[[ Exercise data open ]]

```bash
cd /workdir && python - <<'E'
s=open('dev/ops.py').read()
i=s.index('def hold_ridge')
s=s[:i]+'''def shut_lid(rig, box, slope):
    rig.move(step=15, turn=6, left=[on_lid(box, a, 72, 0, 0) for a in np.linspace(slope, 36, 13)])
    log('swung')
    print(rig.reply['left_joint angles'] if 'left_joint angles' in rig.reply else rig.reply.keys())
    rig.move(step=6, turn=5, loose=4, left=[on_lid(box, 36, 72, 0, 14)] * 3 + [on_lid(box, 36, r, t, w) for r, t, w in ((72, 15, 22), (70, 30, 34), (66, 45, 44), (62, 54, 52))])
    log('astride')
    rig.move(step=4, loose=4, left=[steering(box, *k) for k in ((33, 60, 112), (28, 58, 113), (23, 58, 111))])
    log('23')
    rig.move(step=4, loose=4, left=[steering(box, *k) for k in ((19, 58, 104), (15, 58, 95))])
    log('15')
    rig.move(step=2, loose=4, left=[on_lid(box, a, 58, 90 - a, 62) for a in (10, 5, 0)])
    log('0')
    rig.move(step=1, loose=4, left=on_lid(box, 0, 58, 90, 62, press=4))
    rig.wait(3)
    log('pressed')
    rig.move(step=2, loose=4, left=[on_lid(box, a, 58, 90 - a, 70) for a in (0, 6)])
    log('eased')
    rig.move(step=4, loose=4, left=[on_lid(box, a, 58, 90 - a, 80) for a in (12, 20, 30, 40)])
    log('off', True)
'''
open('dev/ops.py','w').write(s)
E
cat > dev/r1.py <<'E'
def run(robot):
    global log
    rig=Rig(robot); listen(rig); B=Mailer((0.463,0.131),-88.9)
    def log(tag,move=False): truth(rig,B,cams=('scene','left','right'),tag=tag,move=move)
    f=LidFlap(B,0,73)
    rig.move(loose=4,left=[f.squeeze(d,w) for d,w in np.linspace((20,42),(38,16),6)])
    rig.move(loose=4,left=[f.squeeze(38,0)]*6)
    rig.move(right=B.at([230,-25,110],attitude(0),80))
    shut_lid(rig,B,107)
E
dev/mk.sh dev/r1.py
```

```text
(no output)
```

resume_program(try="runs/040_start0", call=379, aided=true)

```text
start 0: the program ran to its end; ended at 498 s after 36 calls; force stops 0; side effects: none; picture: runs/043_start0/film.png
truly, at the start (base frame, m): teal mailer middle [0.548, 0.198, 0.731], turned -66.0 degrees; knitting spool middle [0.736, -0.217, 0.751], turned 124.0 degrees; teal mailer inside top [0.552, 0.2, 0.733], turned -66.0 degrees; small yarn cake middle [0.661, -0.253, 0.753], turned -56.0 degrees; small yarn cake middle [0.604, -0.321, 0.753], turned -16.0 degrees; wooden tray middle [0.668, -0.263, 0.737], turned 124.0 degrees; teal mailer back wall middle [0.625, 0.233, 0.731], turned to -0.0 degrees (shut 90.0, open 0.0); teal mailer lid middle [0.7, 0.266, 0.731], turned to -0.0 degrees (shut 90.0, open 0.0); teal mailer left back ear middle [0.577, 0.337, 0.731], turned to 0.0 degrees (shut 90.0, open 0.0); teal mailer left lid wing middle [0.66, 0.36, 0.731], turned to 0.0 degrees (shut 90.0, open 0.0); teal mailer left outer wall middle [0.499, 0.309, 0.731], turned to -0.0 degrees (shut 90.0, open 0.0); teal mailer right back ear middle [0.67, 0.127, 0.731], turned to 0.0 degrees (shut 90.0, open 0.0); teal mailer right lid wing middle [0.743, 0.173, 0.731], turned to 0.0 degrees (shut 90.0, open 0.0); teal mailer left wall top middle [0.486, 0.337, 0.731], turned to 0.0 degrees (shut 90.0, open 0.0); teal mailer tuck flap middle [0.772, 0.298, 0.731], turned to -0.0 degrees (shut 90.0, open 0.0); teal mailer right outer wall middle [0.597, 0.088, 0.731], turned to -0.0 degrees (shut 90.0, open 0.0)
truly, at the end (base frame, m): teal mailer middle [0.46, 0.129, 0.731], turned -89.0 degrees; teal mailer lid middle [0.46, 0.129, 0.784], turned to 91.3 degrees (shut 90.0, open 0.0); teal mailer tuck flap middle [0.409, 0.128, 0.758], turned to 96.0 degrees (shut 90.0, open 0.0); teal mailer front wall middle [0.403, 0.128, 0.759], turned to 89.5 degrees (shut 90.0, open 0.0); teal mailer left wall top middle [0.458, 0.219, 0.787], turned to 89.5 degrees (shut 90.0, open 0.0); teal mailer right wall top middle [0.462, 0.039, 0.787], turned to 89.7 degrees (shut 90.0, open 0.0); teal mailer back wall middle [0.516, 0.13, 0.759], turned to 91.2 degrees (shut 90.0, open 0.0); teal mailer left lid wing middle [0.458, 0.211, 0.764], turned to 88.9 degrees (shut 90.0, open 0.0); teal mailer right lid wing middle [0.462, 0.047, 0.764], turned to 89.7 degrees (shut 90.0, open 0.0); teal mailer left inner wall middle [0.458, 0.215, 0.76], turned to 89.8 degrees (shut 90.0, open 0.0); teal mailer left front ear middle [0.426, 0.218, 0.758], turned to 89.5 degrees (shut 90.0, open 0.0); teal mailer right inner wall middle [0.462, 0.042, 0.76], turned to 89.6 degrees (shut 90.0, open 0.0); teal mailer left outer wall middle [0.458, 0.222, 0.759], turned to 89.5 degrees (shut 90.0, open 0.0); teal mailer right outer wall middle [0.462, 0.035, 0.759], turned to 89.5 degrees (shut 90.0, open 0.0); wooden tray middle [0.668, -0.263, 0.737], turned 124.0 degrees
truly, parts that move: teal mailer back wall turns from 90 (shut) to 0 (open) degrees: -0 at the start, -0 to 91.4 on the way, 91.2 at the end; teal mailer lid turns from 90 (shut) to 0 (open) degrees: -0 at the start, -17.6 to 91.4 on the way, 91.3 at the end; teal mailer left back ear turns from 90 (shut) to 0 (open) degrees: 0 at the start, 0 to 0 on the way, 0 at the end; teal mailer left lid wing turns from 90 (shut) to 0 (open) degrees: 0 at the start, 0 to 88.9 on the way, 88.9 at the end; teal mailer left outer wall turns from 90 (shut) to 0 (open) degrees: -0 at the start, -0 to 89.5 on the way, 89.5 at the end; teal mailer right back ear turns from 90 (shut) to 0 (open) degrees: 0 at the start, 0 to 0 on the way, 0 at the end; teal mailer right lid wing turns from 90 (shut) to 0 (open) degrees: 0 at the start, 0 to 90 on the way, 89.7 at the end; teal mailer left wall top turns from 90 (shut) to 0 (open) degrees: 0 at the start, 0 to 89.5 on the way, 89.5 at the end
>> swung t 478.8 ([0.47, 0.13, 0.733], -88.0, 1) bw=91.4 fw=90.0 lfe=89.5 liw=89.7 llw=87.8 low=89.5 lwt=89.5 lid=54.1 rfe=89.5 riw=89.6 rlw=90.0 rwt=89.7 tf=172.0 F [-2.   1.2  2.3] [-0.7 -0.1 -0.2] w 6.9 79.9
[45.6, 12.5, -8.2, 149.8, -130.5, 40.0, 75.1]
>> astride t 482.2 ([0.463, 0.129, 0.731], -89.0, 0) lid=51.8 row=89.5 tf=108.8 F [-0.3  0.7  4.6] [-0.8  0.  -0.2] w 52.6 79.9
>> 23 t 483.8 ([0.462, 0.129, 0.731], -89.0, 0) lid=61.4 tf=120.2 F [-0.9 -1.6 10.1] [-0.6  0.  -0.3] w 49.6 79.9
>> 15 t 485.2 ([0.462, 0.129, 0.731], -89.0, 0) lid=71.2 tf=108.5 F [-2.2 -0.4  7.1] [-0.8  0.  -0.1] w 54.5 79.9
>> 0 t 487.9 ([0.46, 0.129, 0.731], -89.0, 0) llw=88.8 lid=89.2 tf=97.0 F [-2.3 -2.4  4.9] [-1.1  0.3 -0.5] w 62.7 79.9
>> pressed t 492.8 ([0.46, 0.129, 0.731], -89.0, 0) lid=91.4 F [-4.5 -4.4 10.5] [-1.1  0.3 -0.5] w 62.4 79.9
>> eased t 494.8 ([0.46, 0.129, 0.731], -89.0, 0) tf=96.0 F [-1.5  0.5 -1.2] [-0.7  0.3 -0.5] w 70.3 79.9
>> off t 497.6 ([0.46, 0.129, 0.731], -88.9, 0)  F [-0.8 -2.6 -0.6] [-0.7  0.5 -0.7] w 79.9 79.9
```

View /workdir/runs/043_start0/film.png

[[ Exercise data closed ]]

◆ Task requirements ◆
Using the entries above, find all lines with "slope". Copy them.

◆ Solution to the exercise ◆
s=s[:i]+'''def shut_lid(rig, box, slope):
    rig.move(step=15, turn=6, left=[on_lid(box, a, 72, 0, 0) for a in np.linspace(slope, 36, 13)])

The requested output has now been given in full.